Kevin R. Maczka - BB&T Capital Markets, Research Division

First of all, I guess, I appreciate the additional color in the slide and the top line guidance for '13. My first question is on your North America guidance for '13. We were up organically about 2 points in '12. I'm just trying to gauge the level of conservatism here, if you will, on the low end of that low to mid-single digit range because the residential story, that data is well documented, getting much better, the LIRA data, which you mentioned on the call, is starting to look a lot better. Is it the commercial side that's really holding you back there from maybe having even more robust growth plans for '13?

David J. Coghlan

Yes. And Ryan, what might help is to sort of put the numbers in context a little bit. So I'm just going to talk about round numbers, but it may just help you do some math and sort of see how we ended up with our growth numbers. So our North American business is about $700 million round numbers. So about 50% of that is commercial, and about 10% of it is Canada. And so that leaves you with the U.S. resi business of about $280 million. Now given this softness of resi new construction over the last several years, if we assume that 70% to 80% of our resi business is repair-replace upgrade and 20% to 30%, resi new construction, you can do some math around a 10%, 20%, 30% growth rate in resi new construction and you'll start to see where we ended up with. So for example, based on those numbers, a 20% growth rate in resi new construction revenues in 2013 will be somewhere around 1.5 to 2.5 points of growth in our overall North American business. And so that's sort of the way to think about it.

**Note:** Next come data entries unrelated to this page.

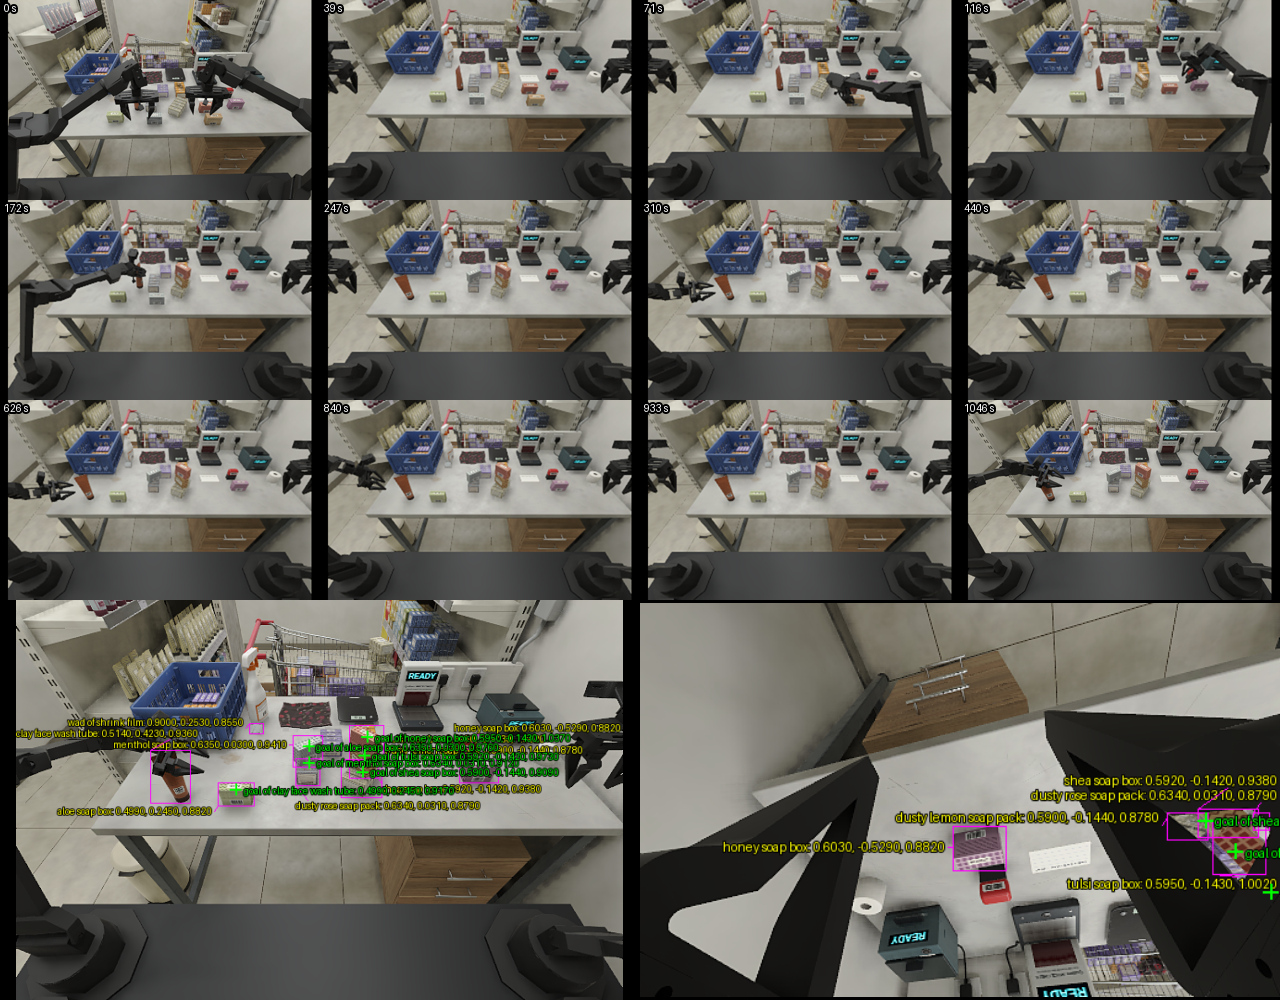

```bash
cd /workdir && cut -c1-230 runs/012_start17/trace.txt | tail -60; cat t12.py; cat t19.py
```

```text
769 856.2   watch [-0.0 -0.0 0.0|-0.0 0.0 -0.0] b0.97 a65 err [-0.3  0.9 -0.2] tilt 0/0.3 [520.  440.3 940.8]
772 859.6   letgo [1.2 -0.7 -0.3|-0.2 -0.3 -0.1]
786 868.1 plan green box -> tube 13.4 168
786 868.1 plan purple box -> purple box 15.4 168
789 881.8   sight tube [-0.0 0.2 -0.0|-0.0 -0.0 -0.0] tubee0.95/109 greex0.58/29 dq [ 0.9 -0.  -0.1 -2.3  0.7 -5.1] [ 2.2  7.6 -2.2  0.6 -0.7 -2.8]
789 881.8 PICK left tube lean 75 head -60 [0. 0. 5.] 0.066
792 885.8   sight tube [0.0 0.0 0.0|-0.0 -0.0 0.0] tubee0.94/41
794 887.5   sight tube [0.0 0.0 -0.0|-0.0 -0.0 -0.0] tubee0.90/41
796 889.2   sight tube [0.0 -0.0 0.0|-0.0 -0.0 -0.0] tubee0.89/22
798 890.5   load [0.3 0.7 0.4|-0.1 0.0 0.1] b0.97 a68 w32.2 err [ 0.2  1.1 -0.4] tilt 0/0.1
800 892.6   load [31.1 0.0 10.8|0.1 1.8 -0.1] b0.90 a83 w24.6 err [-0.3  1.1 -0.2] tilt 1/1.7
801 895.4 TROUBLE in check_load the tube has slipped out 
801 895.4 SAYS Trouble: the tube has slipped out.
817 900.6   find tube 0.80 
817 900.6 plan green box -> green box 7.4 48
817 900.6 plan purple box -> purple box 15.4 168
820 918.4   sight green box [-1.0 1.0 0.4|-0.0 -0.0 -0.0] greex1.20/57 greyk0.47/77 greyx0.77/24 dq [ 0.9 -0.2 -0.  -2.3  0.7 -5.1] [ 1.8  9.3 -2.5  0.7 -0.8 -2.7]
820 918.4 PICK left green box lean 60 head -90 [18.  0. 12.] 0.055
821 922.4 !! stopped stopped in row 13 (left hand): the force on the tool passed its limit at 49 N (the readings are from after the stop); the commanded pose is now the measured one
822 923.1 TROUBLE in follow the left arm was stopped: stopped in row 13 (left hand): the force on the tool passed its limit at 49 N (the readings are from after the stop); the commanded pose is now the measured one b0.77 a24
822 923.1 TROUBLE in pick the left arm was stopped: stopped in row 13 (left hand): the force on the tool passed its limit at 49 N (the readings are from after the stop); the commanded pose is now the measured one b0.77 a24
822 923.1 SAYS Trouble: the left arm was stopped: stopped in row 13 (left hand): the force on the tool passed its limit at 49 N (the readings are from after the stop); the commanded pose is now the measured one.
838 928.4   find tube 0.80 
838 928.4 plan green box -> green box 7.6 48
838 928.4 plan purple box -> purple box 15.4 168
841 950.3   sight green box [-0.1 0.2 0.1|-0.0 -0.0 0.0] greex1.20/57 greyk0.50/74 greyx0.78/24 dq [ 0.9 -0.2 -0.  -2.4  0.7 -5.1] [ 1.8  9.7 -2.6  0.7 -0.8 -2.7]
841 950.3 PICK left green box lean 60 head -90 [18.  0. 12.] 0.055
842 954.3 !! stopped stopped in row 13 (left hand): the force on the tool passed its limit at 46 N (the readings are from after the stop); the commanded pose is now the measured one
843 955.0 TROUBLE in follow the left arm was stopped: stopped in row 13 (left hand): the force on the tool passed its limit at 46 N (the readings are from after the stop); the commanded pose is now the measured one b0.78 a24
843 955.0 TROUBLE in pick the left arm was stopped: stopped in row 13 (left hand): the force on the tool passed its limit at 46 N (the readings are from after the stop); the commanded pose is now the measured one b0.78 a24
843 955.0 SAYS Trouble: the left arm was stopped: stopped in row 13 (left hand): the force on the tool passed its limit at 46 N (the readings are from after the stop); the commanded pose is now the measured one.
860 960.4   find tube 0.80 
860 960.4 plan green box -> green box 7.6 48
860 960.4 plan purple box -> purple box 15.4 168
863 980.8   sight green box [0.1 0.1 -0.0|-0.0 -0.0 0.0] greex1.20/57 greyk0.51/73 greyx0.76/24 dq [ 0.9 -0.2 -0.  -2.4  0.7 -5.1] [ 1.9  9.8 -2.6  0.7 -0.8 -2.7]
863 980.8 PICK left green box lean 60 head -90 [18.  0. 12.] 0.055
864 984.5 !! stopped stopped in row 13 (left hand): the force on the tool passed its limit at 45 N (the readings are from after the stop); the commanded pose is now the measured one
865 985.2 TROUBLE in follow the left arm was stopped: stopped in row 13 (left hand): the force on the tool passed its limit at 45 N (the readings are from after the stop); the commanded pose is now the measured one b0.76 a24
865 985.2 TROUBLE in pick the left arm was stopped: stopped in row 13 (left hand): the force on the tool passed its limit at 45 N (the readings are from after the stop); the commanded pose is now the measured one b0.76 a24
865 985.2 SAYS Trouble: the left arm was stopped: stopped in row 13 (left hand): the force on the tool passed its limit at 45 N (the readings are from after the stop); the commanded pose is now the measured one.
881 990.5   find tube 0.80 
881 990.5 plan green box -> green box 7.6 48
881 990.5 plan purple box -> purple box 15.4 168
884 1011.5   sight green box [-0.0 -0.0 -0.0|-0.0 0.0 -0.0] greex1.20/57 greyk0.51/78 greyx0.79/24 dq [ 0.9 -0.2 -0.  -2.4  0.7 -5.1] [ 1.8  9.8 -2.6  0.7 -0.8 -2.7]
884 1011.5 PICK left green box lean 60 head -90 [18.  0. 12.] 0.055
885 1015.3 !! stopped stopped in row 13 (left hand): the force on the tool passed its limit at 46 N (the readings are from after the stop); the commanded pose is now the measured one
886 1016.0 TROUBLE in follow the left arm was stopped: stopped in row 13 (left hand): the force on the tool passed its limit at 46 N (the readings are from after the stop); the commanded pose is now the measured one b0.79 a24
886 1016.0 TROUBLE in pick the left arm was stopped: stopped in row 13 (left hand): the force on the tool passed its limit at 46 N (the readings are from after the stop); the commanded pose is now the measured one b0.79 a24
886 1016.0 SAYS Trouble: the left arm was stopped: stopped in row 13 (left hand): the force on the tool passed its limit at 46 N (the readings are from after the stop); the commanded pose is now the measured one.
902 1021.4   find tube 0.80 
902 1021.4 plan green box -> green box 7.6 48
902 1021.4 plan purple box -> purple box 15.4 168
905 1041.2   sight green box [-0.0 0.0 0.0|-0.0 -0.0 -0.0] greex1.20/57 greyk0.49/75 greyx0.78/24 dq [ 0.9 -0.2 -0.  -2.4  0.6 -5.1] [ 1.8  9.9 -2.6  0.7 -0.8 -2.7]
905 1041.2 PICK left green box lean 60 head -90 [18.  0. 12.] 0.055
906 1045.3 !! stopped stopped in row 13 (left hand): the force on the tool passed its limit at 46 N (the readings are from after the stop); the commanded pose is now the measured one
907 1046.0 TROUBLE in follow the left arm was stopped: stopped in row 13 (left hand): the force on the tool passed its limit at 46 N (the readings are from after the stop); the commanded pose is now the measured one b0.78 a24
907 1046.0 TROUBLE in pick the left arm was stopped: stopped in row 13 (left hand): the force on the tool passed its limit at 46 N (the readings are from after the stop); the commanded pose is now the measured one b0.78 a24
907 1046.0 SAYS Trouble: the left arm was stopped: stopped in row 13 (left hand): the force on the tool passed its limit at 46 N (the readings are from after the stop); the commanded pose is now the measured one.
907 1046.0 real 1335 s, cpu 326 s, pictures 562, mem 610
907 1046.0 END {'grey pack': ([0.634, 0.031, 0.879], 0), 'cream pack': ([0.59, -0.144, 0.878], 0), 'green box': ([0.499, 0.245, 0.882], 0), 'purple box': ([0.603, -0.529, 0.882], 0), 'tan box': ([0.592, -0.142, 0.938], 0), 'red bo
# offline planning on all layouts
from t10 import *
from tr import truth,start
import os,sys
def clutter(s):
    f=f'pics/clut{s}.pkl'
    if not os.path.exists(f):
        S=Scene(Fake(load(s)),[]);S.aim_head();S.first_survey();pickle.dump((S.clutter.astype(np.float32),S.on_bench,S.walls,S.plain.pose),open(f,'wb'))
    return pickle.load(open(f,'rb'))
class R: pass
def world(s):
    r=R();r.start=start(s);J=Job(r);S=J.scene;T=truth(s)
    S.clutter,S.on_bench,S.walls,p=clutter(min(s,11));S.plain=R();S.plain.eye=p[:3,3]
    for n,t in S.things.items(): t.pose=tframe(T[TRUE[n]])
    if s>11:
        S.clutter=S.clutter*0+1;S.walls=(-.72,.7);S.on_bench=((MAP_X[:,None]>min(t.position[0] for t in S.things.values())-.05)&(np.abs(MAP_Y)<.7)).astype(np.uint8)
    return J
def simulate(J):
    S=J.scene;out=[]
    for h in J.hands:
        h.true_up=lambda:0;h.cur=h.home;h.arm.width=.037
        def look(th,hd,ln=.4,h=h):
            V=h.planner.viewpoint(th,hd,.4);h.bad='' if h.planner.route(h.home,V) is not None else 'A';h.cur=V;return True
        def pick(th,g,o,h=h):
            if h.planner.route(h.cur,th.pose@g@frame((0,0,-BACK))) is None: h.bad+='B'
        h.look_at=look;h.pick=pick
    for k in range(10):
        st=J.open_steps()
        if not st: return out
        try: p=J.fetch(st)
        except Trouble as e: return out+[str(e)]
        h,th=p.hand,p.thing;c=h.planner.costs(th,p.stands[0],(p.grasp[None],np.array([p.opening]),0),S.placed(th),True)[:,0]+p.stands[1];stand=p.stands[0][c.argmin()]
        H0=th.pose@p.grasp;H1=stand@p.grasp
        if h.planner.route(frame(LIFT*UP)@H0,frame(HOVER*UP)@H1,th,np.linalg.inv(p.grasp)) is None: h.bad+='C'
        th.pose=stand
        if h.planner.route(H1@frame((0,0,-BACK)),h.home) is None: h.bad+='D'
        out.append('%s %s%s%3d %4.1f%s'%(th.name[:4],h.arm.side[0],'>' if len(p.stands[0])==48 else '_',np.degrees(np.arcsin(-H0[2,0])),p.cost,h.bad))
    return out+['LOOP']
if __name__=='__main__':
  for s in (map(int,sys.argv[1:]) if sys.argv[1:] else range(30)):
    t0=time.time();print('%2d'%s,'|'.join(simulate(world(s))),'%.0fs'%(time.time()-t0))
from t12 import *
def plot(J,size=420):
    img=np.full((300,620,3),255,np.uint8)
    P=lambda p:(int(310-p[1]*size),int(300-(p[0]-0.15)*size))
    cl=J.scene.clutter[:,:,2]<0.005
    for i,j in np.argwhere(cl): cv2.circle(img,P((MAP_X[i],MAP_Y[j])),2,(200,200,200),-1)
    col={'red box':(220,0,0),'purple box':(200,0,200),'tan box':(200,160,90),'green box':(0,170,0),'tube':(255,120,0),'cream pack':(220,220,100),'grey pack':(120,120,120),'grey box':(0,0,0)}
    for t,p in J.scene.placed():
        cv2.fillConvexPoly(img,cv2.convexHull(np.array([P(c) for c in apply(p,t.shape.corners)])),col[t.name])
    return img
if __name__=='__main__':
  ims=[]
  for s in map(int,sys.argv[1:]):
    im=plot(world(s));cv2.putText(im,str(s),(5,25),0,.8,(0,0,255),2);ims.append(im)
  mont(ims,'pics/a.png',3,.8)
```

Kevin R. Maczka - BB&T Capital Markets, Research Division

Got it. Very helpful. In terms of margin on that, so if we do fall in this low to mid-single digit organic growth range, with what you've done in your cost structure and your facility rationalization and you have further SG&A plans for this year, are we still looking at incrementals on the order of 35% here based on what you've done on the cost side?

David J. Coghlan

Well, what we've historically said is that when we get some volume, it should drop at about mid-30s.

Kevin R. Maczka - BB&T Capital Markets, Research Division

Okay. So no reason to think differently now? Okay.

David J. Coghlan

No. Then obviously, we'll have separate issues like Lead Free conversion and the choppiness there, but on the fall through, no.

Kevin R. Maczka - BB&T Capital Markets, Research Division

And then finally from me, segueing into the Lead Free, so you've got perhaps $2 million to $4 million of additional cost coming in Q2, with the foundry commissioning. Is it fair to think that margins -- I know you maybe don't want to get into quarterly progressions here, but we kind of moved sideways in Q4 and then we take the step back based on that $2 million to $4 million headwind in Q2, is that a fair way to think about the first half?

David J. Coghlan

Yes, Kevin, it's Dean. So yes, I think it's fair. Obviously, as we size the impact in the second quarter, we'll see the degradation of margin there. But for the balance of the year, I think sort of a normalized run-rate basis that we've seen in the second half in 2012 is probably reasonable. If you saw in 2012, first half, we have about 8.5% margins on an adjusted basis and the second half was about 10.5% on average.

Operator

Next question comes from Jeff Hammond from KeyBanc.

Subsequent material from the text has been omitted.